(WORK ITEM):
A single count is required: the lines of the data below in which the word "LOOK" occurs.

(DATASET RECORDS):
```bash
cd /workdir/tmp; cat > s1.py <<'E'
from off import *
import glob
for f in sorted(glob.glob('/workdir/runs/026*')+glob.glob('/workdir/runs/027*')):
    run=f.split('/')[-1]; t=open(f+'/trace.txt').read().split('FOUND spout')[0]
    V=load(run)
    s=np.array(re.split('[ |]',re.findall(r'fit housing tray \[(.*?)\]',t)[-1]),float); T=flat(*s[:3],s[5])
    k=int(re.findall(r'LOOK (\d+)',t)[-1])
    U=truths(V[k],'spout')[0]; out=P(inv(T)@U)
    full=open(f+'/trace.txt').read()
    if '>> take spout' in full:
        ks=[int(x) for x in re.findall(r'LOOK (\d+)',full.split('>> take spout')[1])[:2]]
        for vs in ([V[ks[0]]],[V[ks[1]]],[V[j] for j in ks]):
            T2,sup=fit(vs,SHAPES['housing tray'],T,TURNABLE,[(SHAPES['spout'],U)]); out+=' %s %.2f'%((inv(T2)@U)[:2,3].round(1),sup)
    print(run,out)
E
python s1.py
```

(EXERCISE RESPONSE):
2